Mengganti mata uang dari dolar Zimbabwe menjadi ZiG, merupakan langkah mengatasi krisis ekonomi tersebut, karena uang kertas Zimbabwe dianggap tidak stabil. Pemerintah Zimbabwe berharap dengan digunakannya ZiG sebagai mata uang baru, mampu menopang kembali stabilitas harga dan nilai tukar, serta meningkatkan kepercayaan terhadap mata uang lokal. (CNNIndonesia.com, 01–09–2024)
Uang Kertas (Fiat Money) dan Inflasi
Uang kertas atau istilah ekonominya adalah fiat money, dikenal kisaran abad ke-20. Emas yang dulunya menjadi standar mata uang diganti dengan sistem kurs mengambang (flexible exchange rate) yang sama sekali tidak bersandar pada emas. Uang kertas kemudian menjadi pilihan sebagai alat pembayaran yang sah dan mendominasi perdagangan di berbagai negara. Pada akhirnya seluruh dunia saat ini menggunakan uang kertas dalam kegiatan ekonomi dan hal ini menimbulkan pengaruh terhadap pertumbuhan ekonomi. Pengaruh tersebut disebabkan karena uang kertas yang bahannya memang terbuat dari kertas memiliki bahan (intrinsik) sangat rendah dibanding dengan nilai yang tertera (nominal). Selain itu, uang kertas juga merupakan uang yang bahannya mudah didapat dan dicetak. Hal itu menimbulkan kekhawatiran, karena uang kertas gampang untuk dipalsukan atau dicetak dalam jumlah banyak.
Jika peredaran uang kertas di pasaran berlebih tanpa diimbangi dengan sektor riil (produktivitas), tentu hal itu akan menyebabkan terjadinya inflasi, yakni naiknya daya beli masyarakat terhadap suatu komoditi (barang atau jasa). Namun komoditi tersebut terbatas, sehingga harga komoditi tersebut menjadi naik dan terjadilah inflasi. Terjadinya inflasi pada negara-negara dengan mata uang kertas (fiat money), jelas menimbulkan pertanyaan. Apakah uang kertas tersebut memang merupakan penyebab inflasi? Karena jika ditelusuri dalam sejarahnya, mata uang yang ada hanya berbasis emas dan tidak pernah mengalami inflasi.

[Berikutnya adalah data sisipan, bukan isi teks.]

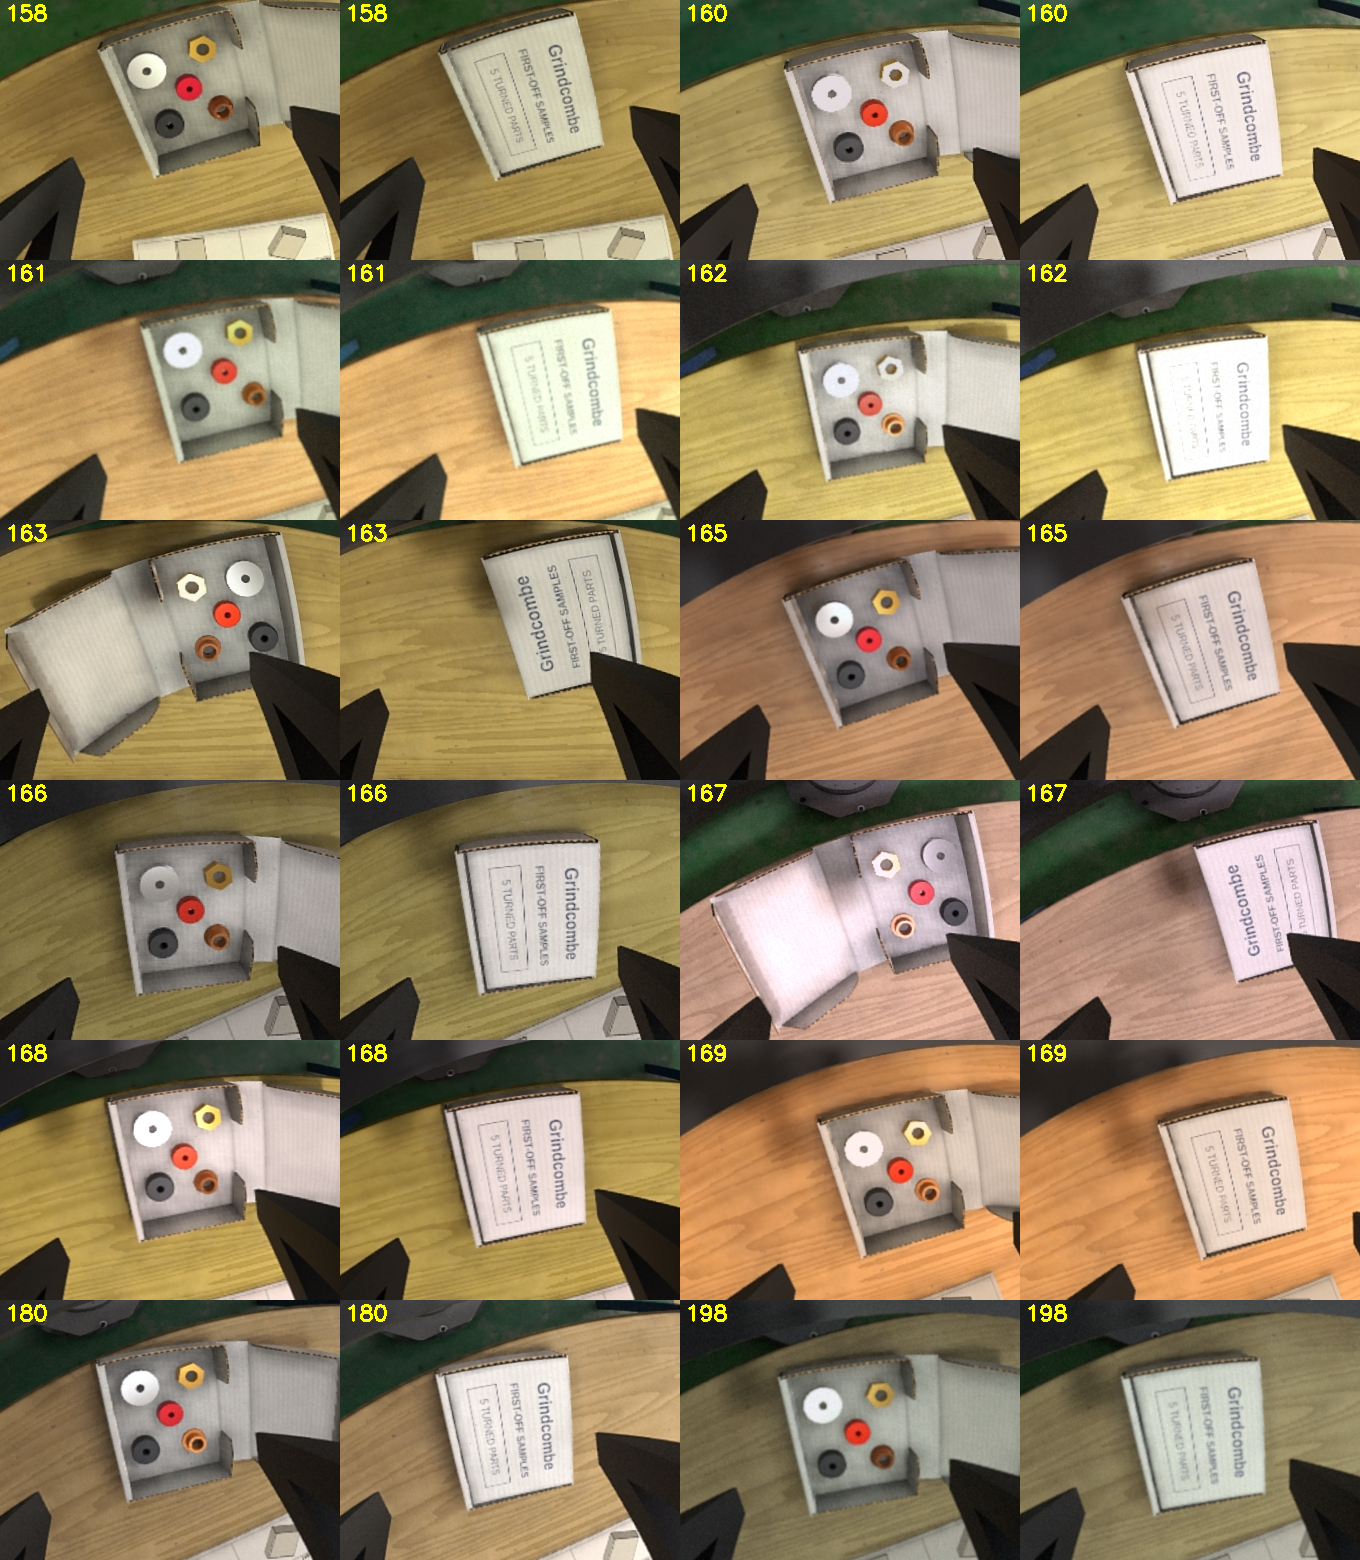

Semisal harga satu ekor kambing saat masa Rasulullah saw. kisaran harga satu dinar atau jika dirupiahkan setara 2,2 juta yang artinya harga kambing saat ini kisaran harga tersebut. Itu artinya mata uang berbasis emas dan perak nilai tukarnya sejak dahulu selalu tetap, tidak mengalami inflasi maupun deflasi.
Tanpa disadari, penggunaan uang kertas (fiat money) tanpa didukung oleh logam mulia, dapat membuka ruang bagi munculnya penjajahan. Sebuah negara, terutama negara penguasa dapat dengan mudah menguasai bahkan melucuti kekayaan alam negara lain yang memiliki nilai mata uang yang lemah dan hal inilah yang perlu disadari oleh negeri-negeri muslim.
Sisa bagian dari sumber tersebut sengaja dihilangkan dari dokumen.